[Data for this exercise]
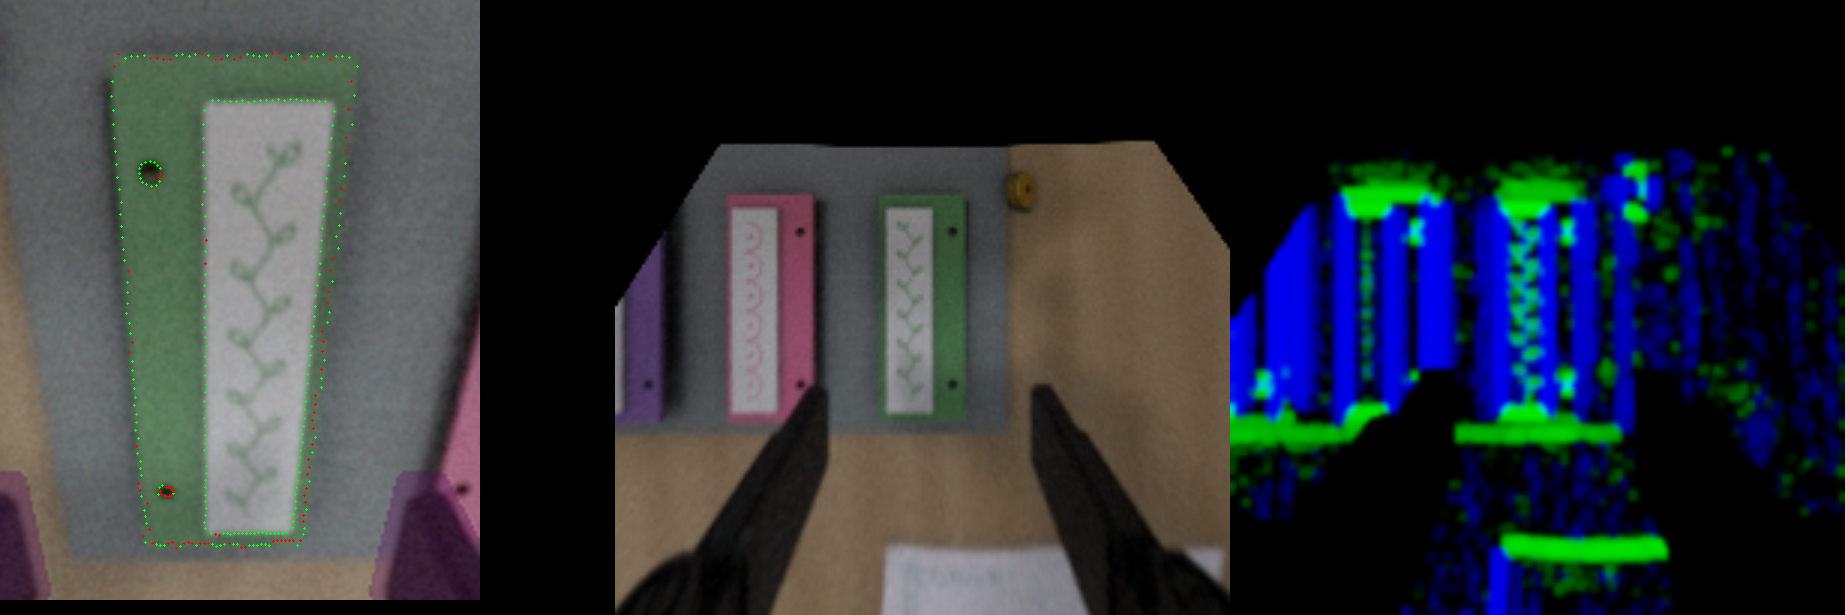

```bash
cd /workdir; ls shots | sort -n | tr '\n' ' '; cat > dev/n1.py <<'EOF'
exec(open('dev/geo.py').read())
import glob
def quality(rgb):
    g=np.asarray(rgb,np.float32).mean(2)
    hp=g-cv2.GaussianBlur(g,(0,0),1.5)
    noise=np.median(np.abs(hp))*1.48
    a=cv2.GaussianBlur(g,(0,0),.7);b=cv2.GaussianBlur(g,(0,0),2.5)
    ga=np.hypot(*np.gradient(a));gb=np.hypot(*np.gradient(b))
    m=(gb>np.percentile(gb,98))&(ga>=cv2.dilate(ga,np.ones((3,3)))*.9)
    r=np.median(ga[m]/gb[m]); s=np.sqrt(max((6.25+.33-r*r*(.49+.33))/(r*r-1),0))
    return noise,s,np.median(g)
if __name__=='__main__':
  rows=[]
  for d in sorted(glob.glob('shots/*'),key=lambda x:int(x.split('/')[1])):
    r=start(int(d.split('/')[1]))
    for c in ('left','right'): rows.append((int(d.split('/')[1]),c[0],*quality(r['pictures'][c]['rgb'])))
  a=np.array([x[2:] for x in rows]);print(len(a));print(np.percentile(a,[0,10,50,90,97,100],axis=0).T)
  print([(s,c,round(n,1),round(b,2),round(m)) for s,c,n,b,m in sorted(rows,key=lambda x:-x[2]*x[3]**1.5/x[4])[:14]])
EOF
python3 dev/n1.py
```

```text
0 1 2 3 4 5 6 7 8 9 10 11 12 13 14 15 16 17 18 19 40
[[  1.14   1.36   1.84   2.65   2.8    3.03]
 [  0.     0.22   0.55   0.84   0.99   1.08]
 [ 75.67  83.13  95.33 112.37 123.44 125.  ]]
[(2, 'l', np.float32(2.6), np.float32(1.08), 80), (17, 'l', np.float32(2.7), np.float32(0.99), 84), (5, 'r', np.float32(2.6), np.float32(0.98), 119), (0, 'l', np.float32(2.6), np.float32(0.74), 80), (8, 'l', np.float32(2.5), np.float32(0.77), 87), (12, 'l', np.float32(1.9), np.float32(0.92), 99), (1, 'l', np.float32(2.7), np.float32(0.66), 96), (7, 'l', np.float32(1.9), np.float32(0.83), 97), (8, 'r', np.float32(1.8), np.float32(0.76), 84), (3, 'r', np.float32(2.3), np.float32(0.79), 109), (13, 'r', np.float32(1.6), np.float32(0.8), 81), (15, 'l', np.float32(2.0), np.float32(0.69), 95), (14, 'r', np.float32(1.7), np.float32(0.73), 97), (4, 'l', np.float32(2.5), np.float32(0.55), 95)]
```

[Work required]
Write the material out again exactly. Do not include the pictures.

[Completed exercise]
```bash
cd /workdir; ls shots | sort -n | tr '\n' ' '; cat > dev/n1.py <<'EOF'
exec(open('dev/geo.py').read())
import glob
def quality(rgb):
    g=np.asarray(rgb,np.float32).mean(2)
    hp=g-cv2.GaussianBlur(g,(0,0),1.5)
    noise=np.median(np.abs(hp))*1.48
    a=cv2.GaussianBlur(g,(0,0),.7);b=cv2.GaussianBlur(g,(0,0),2.5)
    ga=np.hypot(*np.gradient(a));gb=np.hypot(*np.gradient(b))
    m=(gb>np.percentile(gb,98))&(ga>=cv2.dilate(ga,np.ones((3,3)))*.9)
    r=np.median(ga[m]/gb[m]); s=np.sqrt(max((6.25+.33-r*r*(.49+.33))/(r*r-1),0))
    return noise,s,np.median(g)
if __name__=='__main__':
  rows=[]
  for d in sorted(glob.glob('shots/*'),key=lambda x:int(x.split('/')[1])):
    r=start(int(d.split('/')[1]))
    for c in ('left','right'): rows.append((int(d.split('/')[1]),c[0],*quality(r['pictures'][c]['rgb'])))
  a=np.array([x[2:] for x in rows]);print(len(a));print(np.percentile(a,[0,10,50,90,97,100],axis=0).T)
  print([(s,c,round(n,1),round(b,2),round(m)) for s,c,n,b,m in sorted(rows,key=lambda x:-x[2]*x[3]**1.5/x[4])[:14]])
EOF
python3 dev/n1.py
```

```text
0 1 2 3 4 5 6 7 8 9 10 11 12 13 14 15 16 17 18 19 40
[[  1.14   1.36   1.84   2.65   2.8    3.03]
 [  0.     0.22   0.55   0.84   0.99   1.08]
 [ 75.67  83.13  95.33 112.37 123.44 125.  ]]
[(2, 'l', np.float32(2.6), np.float32(1.08), 80), (17, 'l', np.float32(2.7), np.float32(0.99), 84), (5, 'r', np.float32(2.6), np.float32(0.98), 119), (0, 'l', np.float32(2.6), np.float32(0.74), 80), (8, 'l', np.float32(2.5), np.float32(0.77), 87), (12, 'l', np.float32(1.9), np.float32(0.92), 99), (1, 'l', np.float32(2.7), np.float32(0.66), 96), (7, 'l', np.float32(1.9), np.float32(0.83), 97), (8, 'r', np.float32(1.8), np.float32(0.76), 84), (3, 'r', np.float32(2.3), np.float32(0.79), 109), (13, 'r', np.float32(1.6), np.float32(0.8), 81), (15, 'l', np.float32(2.0), np.float32(0.69), 95), (14, 'r', np.float32(1.7), np.float32(0.73), 97), (4, 'l', np.float32(2.5), np.float32(0.55), 95)]
```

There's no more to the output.